I've never been to a funeral outside of a church ceremony so I don't know what other funerals are like. There was no body, Alexis had been cremated two weeks earlier. The hall was packed to the rafters, probably well over four hundred people were there. There had already been ceremonies with hundreds of people in Vancouver. Now it was his home town mourning his loss and applauding his life. Instead of the moment of silence they had a moment of noise, because he was just like that. Blazing larger than life.

After all the inadequate cliches and platitudes we hear around death, the ceremony was as fresh, cool and invigorating as a blast of mountain air.
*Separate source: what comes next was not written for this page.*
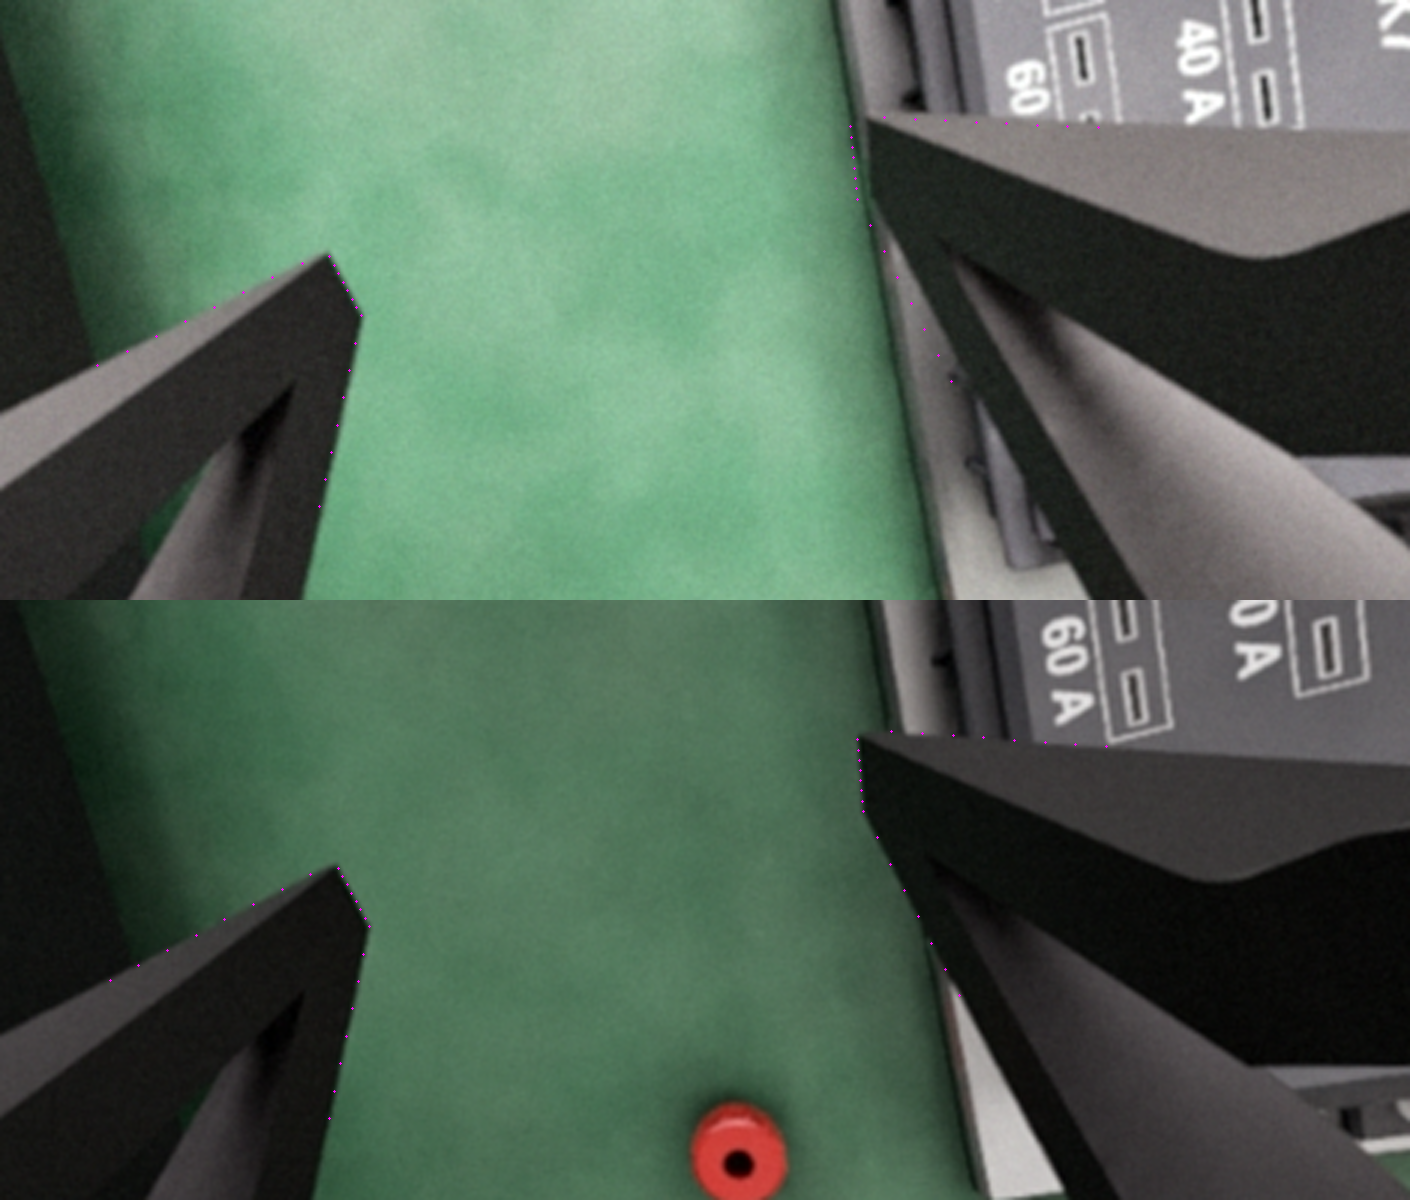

His life was remembered through the experiences of family, friends, and his colleagues at the radio station where he hosted a razor-edge sharp and funky show on "finding the extraordinary in the ordinary". His life was celebrated and appreciated. Songs were sung, drummers drummed, and everyone wept.

I've written eulogies for myself as part of self-help exercises, written as if I had died of ripe old age. Who would I be by then? What would I have done? The purpose of writing one is to energize people into dreaming and setting goals, even if they seem outrageous. After hearing about this young man, I thought "I hope I do half as much by the time I'm fifty" and "I hope there are more than two people at my funeral" and "Why do we do this AFTER the biggest passage of our lives, when we can no longer hear everyone's approbation?"

Bottom line, to my mind is that I don't try enough, live enough, appreciate and love enough. I try to do these things but I think I could burn much brighter than I currently do. Good intentions are worthy, but action is what brands one's life onto the universe.

I'm going to write myself a living eulogy when I pass the next decade marker, even if all I say is "Hey, I made it through another decade, emaho!"